By John Campbell
The fall in international oil prices is having a devastating impact on Nigeria’s formal economy. Oil, the property of the Nigerian government, provides more than 60 per cent of government revenue. Further, sales, denominated in U.S. dollars, account for more than 90 per cent of Nigeria’s foreign exchange.
The oil price drop, while made worse by the economic consequences of the Coronavirus (COVID-19) pandemic, began thanks to a price war between Saudi Arabia and Russia. Oil closed at about $60 per barrel in December 2019 but has since fallen. It plunged to about $18 per barrel in April and recovered in May to about $25 per barrel. Even with the recovery, the Nigerian government’s revenue, and its access to U.S. dollars through oil exports, is less than half of what it was at the start of the year.
Nigeria’s governor of the Central Bank, Godwin Emefiele, says that foreign exchange (mostly U.S. dollars) must be devoted to “strategic imports.” That would include medical supplies made necessary by the coronavirus. He also says that there will be an “orderly process” by which foreign investors will be able to repatriate their funds. But, for now, they must be “patient.” The Manufacturers Association of Nigeria (MAN) estimates that the backlog of unmet U.S. dollar demand in Nigeria is $1 billion. Without access to dollars, manufacturers cannot import the raw materials or components they need.
Driven in part by the need for dollars, the government devalued the Nigerian currency, the naira, to 360 to the U.S. dollar, down from 306. That, apparently, was not enough. As of May 12, the naira is traded at 445 to the dollar on the street, and the one-year forward trading rate is 514 to the dollar, which means traders expect the exchange rate to fall even further. The Lagos stock exchange index is down about 12 per cent since the start of the year. Because it is denominated in naira, and the naira has been devalued, the loss in value is even greater in terms of international currency.
There are anecdotes (impossible to quantify) that rich Nigerians are getting out of the market and doing what they can to shelter their assets abroad—an old song in times of instability, whether economic or political. The picture is bleak for the formal economy made up of the small middle class and the oligarchs. With its direct and indirect overreliance on oil, this part of the economy is fragile. But it is estimated that 65 per cent of Nigerian GDP is produced by the informal sector.

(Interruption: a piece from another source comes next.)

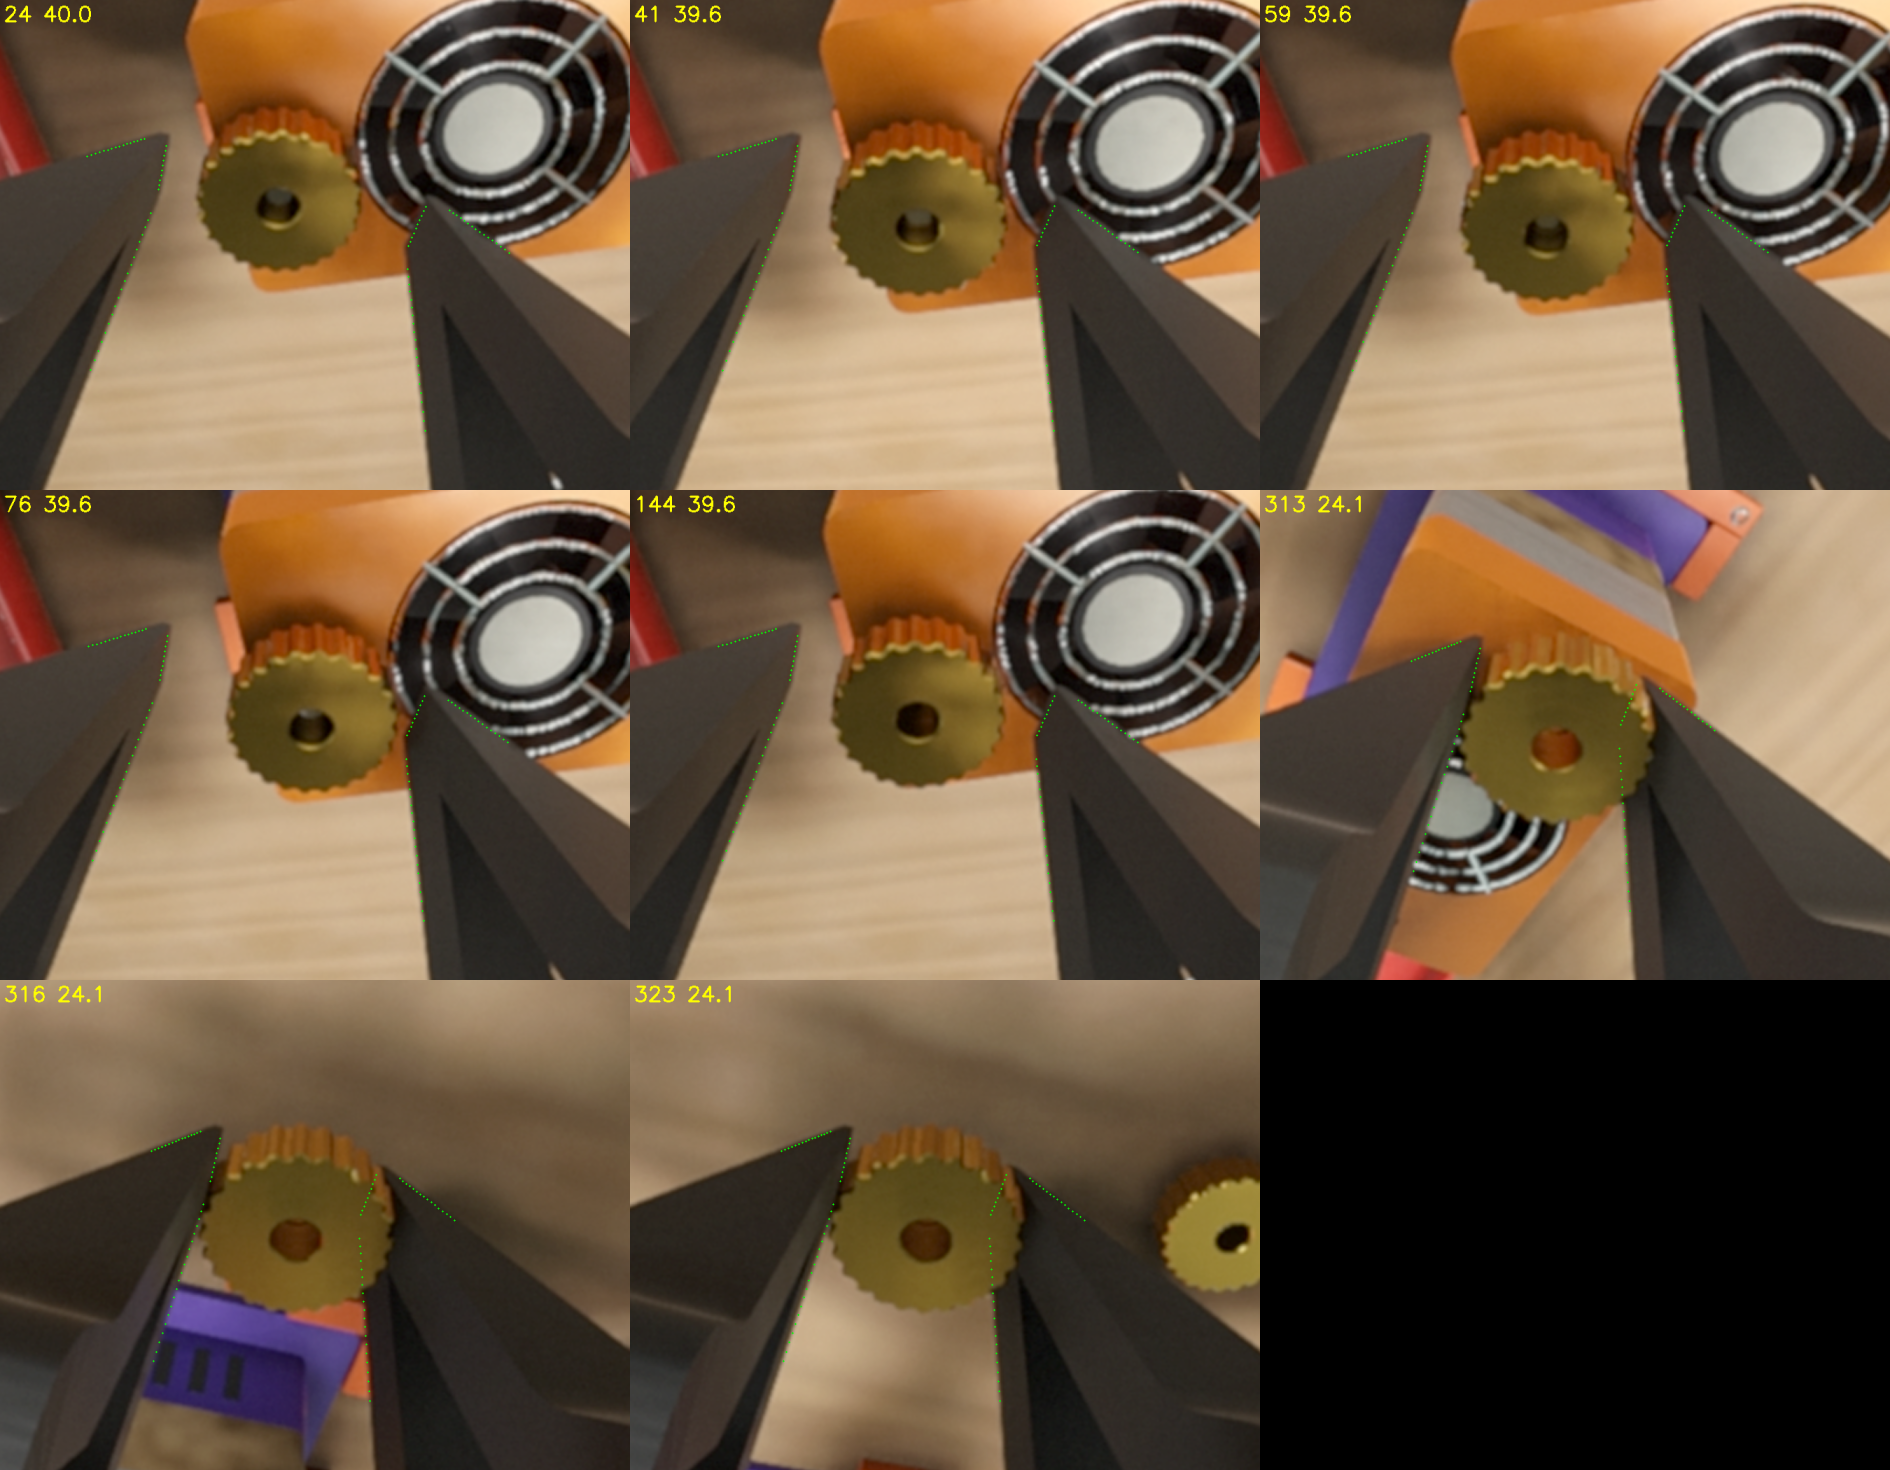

Further, another rough estimate is that half of the population continues to be rural. Hence, together with the fact that government has little or no role in the lives of most Nigerians, it is likely that most Nigerians are not significantly directly impacted by oil prices, government revenue, stock indices, and foreign exchange shortages; the ongoing breakdown in security in many parts of the country is likely to be of greater concern. Farmers, fishermen, and petty traders will continue to farm, fish, and trade, providing a resilience that outsiders may underestimate. Still, amid the coronavirus pandemic, the ability of the government to provide supplies to medical workers and economic relief to those out of work because of lockdowns may well begin to be felt in the informal sector. Campbell is a former US ambassador to Nigeria.
Culled from Council on Foreign Relations.